Lompat ke isi utama

Berita

Bawaslu Jawa Timur Gelar Diskusi Seri ke-7: Tekankan Pentingnya Supremasi Hukum dalam Demokrasi

ayoawasibersama

by zoom meeting

 

Banyuwangi – Bawaslu Provinsi Jawa Timur kembali menyelenggarakan Diskusi Seri ke-7 pada Selasa (09/09/2025) secara daring. Bawaslu Banyuwangi turut hadir dalam kegiatan tersebut. Diskusi menghadirkan narasumber Benny Aziz yang berbagi pengalaman dan pandangan seputar pengawasan pemilu, meski berdomisili jauh di Sumatera Barat.

Dalam sambutannya, Ketua Bawaslu Jawa Timur menyampaikan apresiasi atas kesediaan narasumber serta konsistensi jajaran Bawaslu dalam menjaga ritme diskusi literasi dan penguatan kapasitas.

“Diskusi ini sudah memasuki seri ketujuh. Tentu bukan hal yang mudah. Diperlukan stamina, komitmen, dan semangat yang kuat agar kegiatan literasi dan penguatan kapasitas pengawasan pemilu terus berlanjut,” ujarnya.

Ketua Bawaslu menekankan tiga poin penting:

  1. Supremasi hukum menjadi kunci agar demokrasi tidak bergeser menjadi anarki. Pemilu harus dijalankan berdasarkan aturan agar hasilnya sah dan berkeadilan.

  2. Representasi rakyat tidak hanya soal jumlah suara, tetapi juga proses yang jujur, sah, dan tidak cacat hukum.

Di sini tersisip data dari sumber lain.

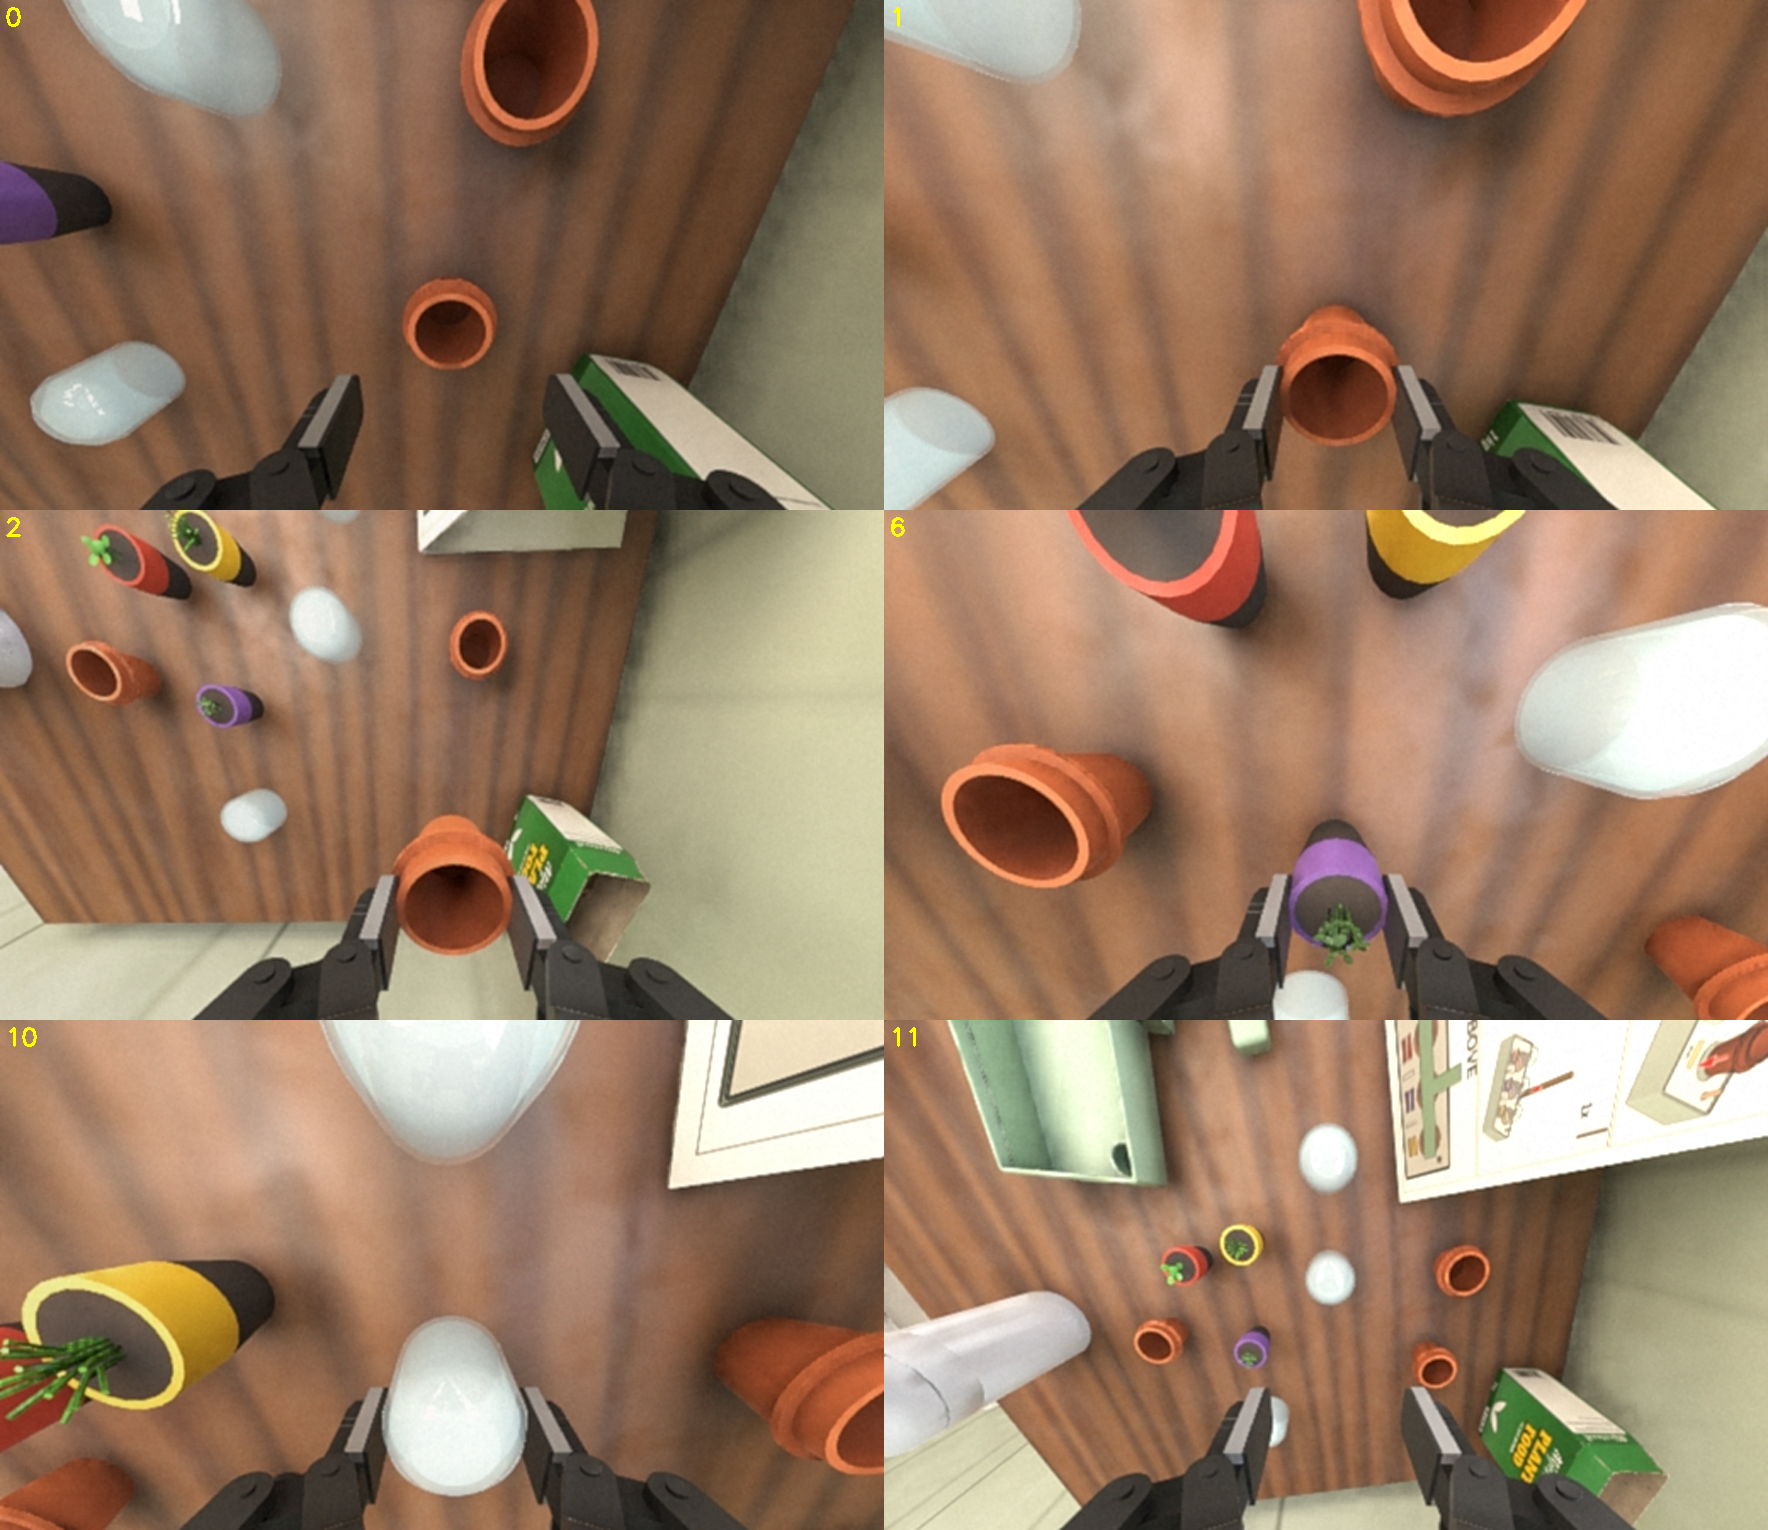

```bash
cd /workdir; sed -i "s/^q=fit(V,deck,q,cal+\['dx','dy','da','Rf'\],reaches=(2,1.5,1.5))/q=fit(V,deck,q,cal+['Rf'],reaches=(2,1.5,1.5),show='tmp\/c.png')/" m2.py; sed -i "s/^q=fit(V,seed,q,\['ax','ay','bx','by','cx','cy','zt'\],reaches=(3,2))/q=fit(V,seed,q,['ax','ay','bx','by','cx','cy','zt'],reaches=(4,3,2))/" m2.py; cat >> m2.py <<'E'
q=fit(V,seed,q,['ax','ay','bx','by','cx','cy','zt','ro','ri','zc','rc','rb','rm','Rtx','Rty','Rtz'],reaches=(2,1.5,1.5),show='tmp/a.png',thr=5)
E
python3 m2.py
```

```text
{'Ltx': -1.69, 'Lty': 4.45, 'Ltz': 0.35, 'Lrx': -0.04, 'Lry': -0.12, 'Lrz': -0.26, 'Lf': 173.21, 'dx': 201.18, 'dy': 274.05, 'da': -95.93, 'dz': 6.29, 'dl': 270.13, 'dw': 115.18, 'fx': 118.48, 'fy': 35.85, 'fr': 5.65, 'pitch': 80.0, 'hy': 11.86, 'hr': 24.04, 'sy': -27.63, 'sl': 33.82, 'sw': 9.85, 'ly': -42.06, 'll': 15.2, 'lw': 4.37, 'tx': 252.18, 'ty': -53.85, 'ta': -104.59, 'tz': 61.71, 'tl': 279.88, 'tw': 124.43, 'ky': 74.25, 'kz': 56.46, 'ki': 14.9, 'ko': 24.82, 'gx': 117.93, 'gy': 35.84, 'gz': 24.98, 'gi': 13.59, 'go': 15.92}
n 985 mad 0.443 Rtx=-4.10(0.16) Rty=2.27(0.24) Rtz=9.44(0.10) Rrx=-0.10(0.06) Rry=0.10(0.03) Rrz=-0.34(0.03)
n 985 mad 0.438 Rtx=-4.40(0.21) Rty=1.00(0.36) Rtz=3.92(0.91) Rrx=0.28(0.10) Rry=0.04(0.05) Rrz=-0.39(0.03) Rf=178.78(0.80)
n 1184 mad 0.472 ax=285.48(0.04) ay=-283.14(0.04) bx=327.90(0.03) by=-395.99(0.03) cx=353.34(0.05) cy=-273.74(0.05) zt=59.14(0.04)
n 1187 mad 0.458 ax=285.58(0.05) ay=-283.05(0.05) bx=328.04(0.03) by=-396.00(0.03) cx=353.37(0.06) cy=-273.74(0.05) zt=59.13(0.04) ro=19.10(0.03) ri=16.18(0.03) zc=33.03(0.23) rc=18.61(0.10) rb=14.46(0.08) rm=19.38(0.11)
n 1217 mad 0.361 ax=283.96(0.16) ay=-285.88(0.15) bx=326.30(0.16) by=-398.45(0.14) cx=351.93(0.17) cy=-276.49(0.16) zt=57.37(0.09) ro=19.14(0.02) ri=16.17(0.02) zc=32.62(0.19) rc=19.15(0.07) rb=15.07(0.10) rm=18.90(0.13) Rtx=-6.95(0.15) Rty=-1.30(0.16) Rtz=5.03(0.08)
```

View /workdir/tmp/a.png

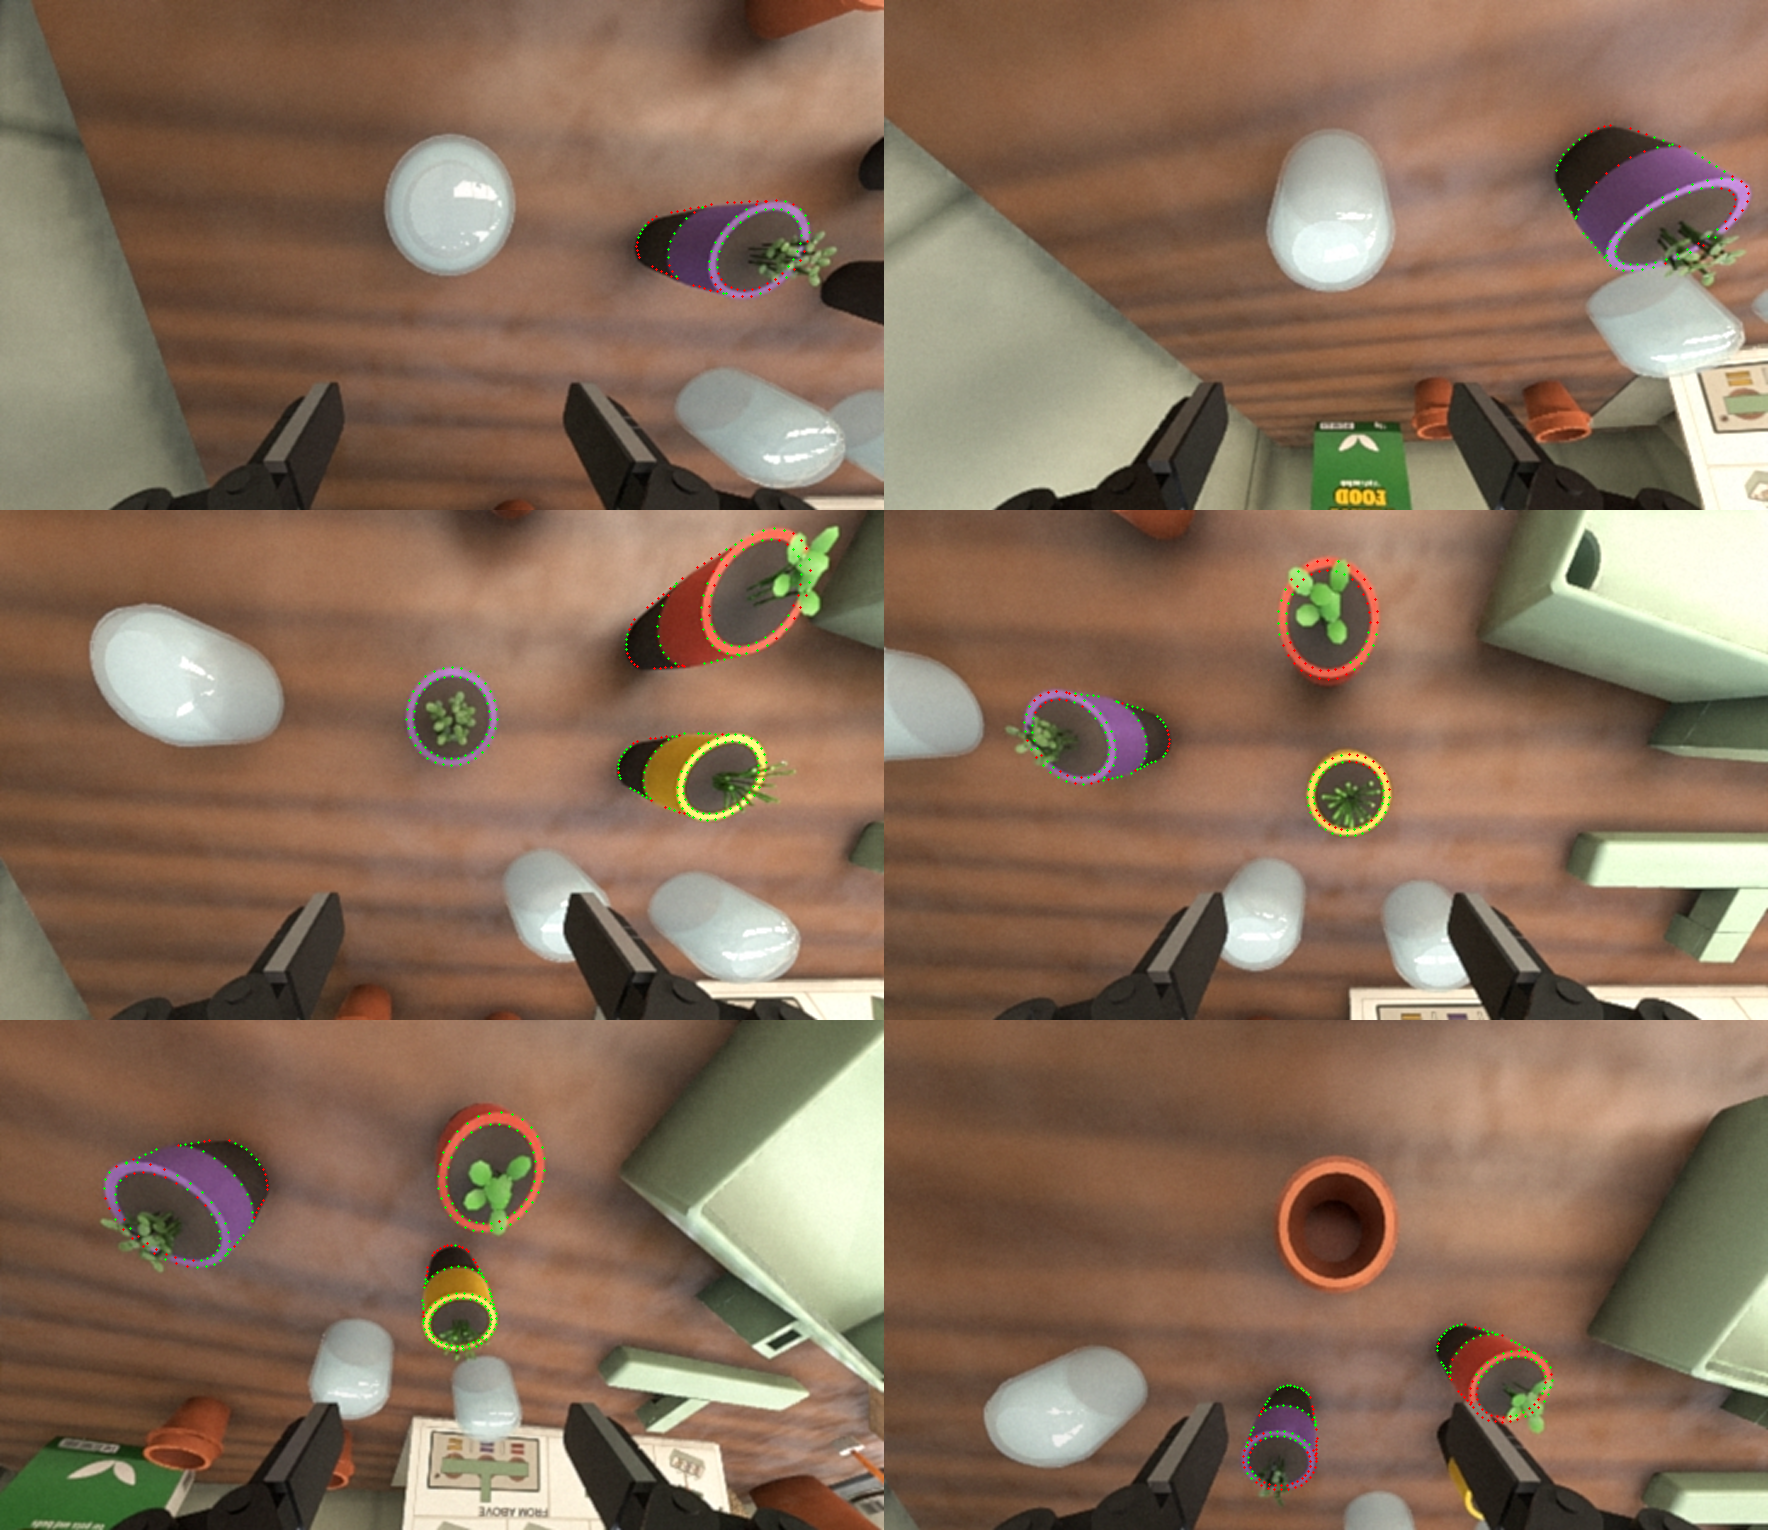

  3. Pengawasan pemilu merupakan proses berkelanjutan sejak pemutakhiran data pemilih hingga rekapitulasi hasil.

Sementara itu, Ketua Bawaslu Provinsi Jawa Timur, A. Warits, menegaskan pentingnya peran masyarakat sipil dalam mengawal demokrasi.

“Pemilu tidak boleh berhenti pada prosedural semata, tetapi harus memastikan substansi: keadilan, keterbukaan, dan kedaulatan rakyat,” tegasnya.

Diskusi ini diikuti oleh jajaran Ketua, Anggota, serta Sekretariat Bawaslu Kabupaten/Kota se-Jawa Timur. Melalui kegiatan ini, diharapkan semakin memperkuat komitmen bersama dalam mewujudkan pemilu yang berintegritas, berkeadilan, dan bermartabat.